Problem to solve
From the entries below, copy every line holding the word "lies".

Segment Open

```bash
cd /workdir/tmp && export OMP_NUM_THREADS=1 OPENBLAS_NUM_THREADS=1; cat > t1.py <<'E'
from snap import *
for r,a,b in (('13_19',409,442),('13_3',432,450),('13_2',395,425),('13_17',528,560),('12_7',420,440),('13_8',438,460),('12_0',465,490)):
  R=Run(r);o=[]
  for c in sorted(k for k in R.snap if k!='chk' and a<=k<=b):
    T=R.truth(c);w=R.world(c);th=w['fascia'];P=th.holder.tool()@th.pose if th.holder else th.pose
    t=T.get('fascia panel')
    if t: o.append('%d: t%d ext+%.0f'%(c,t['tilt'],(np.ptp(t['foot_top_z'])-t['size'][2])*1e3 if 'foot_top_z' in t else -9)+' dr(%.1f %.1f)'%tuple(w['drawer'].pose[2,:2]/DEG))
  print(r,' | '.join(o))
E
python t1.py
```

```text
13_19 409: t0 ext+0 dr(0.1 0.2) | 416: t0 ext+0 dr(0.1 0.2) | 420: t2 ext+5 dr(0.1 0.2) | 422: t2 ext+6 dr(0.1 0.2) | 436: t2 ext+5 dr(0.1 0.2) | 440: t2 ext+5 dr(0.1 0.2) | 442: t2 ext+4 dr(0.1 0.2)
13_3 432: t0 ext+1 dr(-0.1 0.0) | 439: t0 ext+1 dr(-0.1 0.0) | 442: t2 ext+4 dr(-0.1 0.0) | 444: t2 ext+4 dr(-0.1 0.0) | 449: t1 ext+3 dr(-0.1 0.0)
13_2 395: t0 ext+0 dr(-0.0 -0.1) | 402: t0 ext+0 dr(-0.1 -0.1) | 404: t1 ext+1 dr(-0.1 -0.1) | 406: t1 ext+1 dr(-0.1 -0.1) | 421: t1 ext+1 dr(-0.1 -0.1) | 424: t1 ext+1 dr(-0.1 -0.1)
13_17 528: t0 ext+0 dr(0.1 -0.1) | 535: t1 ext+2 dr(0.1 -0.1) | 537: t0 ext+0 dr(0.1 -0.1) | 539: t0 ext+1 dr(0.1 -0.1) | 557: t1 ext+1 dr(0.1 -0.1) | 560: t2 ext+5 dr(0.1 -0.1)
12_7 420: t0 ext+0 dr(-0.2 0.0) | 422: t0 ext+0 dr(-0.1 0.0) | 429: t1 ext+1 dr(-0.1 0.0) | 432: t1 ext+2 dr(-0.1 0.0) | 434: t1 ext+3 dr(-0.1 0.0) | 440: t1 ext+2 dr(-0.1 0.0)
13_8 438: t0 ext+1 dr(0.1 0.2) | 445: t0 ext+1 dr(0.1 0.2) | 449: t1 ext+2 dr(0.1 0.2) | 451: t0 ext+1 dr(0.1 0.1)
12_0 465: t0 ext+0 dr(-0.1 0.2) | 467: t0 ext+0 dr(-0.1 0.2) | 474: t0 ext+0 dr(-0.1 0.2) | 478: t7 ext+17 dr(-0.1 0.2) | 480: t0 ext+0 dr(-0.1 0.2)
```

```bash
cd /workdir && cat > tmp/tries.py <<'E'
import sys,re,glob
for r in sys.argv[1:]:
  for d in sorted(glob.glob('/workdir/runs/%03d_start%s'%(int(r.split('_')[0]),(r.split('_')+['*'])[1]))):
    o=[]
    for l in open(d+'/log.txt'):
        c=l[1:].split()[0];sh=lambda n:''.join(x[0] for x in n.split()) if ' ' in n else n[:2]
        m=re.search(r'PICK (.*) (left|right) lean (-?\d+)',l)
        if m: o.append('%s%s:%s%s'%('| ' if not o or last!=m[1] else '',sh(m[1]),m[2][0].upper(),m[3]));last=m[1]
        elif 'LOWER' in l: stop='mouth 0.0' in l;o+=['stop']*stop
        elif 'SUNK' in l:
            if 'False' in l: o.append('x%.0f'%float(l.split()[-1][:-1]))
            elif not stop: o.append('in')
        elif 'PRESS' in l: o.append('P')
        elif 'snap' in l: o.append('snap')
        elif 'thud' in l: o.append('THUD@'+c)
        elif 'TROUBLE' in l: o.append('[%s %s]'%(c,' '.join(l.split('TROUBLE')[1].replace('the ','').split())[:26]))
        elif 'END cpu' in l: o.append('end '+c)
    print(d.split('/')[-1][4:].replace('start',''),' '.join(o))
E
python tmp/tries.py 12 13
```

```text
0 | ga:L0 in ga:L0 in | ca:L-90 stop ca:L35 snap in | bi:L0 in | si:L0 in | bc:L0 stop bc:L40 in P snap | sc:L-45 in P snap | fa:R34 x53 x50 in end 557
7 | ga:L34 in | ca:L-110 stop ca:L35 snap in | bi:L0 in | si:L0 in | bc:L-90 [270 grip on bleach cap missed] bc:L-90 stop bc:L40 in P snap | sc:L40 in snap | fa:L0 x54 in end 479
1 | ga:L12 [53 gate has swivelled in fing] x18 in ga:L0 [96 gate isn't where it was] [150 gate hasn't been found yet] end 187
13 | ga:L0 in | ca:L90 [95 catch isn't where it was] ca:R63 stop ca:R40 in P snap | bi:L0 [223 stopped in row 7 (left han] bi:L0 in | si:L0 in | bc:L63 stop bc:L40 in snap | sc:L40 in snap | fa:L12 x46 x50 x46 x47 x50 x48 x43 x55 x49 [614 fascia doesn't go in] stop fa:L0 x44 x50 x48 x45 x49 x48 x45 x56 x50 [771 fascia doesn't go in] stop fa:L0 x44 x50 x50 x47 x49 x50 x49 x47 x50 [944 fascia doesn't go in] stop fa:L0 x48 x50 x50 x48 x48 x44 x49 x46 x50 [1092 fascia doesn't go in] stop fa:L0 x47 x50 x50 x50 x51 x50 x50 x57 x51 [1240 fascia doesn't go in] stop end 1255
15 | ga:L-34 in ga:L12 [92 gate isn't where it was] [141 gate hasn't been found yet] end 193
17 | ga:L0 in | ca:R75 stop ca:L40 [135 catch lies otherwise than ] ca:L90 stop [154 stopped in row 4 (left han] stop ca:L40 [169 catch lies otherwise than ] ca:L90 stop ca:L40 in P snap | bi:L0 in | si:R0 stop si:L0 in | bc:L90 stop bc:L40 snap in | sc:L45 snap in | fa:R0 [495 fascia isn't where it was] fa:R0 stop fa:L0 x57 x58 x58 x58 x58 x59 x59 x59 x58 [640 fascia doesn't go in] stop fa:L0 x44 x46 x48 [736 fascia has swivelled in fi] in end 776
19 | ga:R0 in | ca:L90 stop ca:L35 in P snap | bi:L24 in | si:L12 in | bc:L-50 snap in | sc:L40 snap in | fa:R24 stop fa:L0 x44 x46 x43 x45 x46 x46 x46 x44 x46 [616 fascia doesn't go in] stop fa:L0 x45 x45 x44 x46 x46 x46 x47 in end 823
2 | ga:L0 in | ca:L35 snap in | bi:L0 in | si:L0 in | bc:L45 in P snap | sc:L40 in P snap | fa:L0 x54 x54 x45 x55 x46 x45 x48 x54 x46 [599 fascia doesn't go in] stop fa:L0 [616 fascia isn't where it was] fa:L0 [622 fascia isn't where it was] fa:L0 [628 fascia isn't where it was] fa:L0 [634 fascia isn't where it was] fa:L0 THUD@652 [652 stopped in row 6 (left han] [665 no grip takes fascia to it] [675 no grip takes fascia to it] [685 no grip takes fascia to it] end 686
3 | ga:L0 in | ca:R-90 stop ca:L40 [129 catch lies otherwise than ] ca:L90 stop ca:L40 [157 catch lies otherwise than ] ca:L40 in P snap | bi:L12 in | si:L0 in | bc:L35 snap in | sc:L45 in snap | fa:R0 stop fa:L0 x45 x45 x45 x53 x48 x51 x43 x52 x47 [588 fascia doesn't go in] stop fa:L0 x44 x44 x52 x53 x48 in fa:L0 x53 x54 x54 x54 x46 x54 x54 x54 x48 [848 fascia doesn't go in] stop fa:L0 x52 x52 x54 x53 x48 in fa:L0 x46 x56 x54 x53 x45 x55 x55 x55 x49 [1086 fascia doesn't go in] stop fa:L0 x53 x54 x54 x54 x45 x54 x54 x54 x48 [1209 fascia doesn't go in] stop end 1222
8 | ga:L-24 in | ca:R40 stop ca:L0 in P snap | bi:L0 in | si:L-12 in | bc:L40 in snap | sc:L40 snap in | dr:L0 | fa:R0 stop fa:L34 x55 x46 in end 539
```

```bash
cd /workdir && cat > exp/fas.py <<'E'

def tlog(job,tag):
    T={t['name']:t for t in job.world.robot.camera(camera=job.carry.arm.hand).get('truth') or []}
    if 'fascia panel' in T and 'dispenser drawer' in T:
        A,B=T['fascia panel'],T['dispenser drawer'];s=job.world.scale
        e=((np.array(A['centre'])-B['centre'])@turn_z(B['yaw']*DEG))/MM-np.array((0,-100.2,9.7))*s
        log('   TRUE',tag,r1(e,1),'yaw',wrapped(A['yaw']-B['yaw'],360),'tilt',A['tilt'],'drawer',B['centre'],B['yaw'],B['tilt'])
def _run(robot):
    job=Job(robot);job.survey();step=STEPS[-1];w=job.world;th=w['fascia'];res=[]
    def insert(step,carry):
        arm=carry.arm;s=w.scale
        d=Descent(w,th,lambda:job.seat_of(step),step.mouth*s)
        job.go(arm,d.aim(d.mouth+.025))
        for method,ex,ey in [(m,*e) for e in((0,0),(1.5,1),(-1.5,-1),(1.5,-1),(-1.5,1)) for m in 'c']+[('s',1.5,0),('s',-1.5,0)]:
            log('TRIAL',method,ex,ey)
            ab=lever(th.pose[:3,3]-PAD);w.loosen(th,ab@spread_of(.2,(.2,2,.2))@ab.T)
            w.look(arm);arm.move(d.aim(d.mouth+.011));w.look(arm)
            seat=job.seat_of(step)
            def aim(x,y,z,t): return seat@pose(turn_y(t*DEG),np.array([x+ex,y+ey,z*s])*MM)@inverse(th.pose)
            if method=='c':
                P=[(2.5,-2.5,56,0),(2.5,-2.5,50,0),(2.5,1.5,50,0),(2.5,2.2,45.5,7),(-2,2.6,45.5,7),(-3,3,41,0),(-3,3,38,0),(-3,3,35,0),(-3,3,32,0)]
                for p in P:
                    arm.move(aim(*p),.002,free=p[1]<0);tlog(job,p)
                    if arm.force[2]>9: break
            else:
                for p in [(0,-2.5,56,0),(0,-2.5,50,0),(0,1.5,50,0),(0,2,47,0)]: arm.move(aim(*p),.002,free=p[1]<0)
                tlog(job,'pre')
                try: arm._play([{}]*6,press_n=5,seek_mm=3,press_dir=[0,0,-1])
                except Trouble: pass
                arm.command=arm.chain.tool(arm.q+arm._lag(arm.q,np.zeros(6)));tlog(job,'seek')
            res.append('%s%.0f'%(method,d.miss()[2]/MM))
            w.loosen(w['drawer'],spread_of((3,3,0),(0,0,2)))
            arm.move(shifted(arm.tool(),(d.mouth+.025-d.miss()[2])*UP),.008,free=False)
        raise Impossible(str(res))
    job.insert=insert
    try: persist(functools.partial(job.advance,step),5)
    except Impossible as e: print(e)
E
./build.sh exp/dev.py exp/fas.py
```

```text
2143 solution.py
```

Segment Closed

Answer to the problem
17 | ga:L0 in | ca:R75 stop ca:L40 [135 catch lies otherwise than ] ca:L90 stop [154 stopped in row 4 (left han] stop ca:L40 [169 catch lies otherwise than ] ca:L90 stop ca:L40 in P snap | bi:L0 in | si:R0 stop si:L0 in | bc:L90 stop bc:L40 snap in | sc:L45 snap in | fa:R0 [495 fascia isn't where it was] fa:R0 stop fa:L0 x57 x58 x58 x58 x58 x59 x59 x59 x58 [640 fascia doesn't go in] stop fa:L0 x44 x46 x48 [736 fascia has swivelled in fi] in end 776
3 | ga:L0 in | ca:R-90 stop ca:L40 [129 catch lies otherwise than ] ca:L90 stop ca:L40 [157 catch lies otherwise than ] ca:L40 in P snap | bi:L12 in | si:L0 in | bc:L35 snap in | sc:L45 in snap | fa:R0 stop fa:L0 x45 x45 x45 x53 x48 x51 x43 x52 x47 [588 fascia doesn't go in] stop fa:L0 x44 x44 x52 x53 x48 in fa:L0 x53 x54 x54 x54 x46 x54 x54 x54 x48 [848 fascia doesn't go in] stop fa:L0 x52 x52 x54 x53 x48 in fa:L0 x46 x56 x54 x53 x45 x55 x55 x55 x49 [1086 fascia doesn't go in] stop fa:L0 x53 x54 x54 x54 x45 x54 x54 x54 x48 [1209 fascia doesn't go in] stop end 1222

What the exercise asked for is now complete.